Pediatric Coding Alert

Reader Question:

Preventive Visit

Question: In reference to billing a preventive visit for a physical with an office visit and using a modifier -25, we have been billing these cases to our major HMOs and PPOs. Most have paid for both services, but one insurance company has told us that this policy is incorrect. They are stating that if a child comes in for a physical and we use an office visit with a modifier, they place the modifier (office visit) as the main office visit and deny the preventive visit and are having the children come back for a full physical again even though our pediatricians have done the physical. What is correct?

New York Subscriber

Answer: You are correct. Insurance companies may not decide which code is to be placed where. When filing an appeal you should include copies of the CPT book with the description of the -25 modifier (significant, separately identifiable E/M service by the same physician on the same day of the procedure or other service) and seek aid and assistance from the local chapter of the American Academy of Pediatrics (AAP). It is very helpful and certainly wants to see that the insurance companies recognize the proper rules for coding. Take the appeal to the highest level of the company that you possibly can.
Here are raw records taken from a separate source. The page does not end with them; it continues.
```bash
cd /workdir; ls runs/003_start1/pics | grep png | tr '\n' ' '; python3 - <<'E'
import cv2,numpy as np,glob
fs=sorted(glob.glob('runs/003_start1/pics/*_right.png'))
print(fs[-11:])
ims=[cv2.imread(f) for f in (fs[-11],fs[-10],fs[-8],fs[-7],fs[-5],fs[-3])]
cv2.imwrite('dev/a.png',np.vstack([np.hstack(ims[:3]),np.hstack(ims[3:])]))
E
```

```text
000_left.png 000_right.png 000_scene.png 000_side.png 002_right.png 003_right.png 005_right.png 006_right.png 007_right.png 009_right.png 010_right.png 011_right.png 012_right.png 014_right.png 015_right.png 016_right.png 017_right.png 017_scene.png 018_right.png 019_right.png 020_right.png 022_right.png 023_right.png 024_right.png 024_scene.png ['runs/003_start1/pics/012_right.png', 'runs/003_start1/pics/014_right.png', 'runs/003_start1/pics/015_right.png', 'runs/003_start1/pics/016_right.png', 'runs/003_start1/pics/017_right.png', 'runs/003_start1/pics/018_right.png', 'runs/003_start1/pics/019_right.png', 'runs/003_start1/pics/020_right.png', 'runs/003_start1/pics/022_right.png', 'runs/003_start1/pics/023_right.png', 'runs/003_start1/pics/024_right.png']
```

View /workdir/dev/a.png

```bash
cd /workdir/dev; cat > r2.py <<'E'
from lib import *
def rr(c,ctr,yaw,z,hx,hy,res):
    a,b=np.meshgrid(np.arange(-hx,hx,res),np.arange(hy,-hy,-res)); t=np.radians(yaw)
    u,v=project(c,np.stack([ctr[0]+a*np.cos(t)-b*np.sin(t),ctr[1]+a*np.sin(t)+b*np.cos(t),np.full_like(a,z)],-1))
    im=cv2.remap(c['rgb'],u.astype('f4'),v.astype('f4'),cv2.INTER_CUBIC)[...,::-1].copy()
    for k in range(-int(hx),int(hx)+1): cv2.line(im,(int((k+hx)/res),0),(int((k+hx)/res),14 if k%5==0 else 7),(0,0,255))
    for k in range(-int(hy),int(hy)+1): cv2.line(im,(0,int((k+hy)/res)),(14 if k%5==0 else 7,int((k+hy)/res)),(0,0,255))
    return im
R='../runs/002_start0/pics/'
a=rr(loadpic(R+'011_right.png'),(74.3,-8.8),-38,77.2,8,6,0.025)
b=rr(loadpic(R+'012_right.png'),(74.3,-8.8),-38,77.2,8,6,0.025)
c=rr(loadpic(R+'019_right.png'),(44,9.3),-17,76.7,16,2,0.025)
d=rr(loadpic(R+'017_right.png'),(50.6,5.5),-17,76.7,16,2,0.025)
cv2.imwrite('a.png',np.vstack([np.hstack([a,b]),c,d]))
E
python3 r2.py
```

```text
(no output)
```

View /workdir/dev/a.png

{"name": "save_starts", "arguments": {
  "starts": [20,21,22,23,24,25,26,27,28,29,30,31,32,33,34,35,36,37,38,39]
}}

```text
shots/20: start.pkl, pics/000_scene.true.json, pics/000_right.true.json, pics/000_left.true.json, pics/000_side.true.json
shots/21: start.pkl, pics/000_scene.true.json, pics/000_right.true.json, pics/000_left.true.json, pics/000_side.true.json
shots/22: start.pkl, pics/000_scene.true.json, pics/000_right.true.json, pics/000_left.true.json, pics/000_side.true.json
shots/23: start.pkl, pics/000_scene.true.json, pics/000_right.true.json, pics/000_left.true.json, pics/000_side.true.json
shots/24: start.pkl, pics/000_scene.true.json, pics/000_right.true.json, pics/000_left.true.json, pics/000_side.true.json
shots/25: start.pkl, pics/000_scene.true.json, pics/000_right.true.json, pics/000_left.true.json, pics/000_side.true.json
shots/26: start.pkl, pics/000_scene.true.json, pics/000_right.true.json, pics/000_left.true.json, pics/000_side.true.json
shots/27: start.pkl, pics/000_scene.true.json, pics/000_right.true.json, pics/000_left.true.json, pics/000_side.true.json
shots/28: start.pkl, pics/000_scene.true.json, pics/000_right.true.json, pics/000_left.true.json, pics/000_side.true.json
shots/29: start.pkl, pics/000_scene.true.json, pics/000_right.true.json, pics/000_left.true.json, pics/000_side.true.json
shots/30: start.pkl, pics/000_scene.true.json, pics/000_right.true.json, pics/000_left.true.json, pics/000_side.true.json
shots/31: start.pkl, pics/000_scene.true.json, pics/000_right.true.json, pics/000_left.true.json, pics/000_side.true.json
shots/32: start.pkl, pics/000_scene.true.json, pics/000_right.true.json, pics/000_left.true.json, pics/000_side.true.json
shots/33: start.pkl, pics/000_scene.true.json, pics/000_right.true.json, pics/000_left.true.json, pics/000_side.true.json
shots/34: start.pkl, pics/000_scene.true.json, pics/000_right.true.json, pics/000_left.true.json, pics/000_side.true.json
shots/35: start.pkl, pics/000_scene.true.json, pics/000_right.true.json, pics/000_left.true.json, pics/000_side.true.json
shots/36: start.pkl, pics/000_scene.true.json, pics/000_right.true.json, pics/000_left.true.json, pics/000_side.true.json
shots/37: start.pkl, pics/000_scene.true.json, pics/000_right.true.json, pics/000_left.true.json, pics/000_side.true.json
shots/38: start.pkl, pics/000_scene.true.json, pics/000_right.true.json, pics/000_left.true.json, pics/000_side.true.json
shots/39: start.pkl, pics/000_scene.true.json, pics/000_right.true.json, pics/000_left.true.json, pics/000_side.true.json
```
Call ahead of time and ask for the claims managers name as well as the regional director for claims. Send a copy of the appeal to the patients also because they can act as a liaison and be more effective with the insurance company after all, they are the ones who pay the premium. Finally, contact the American Medical Association (AMA) coding hotline and ask for a written interpretation of the -25 modifier. This also should accompany the appeal. Another option is to have separate visits, as the insurance company seems to suggest. But this is not an efficient way to provide medical care.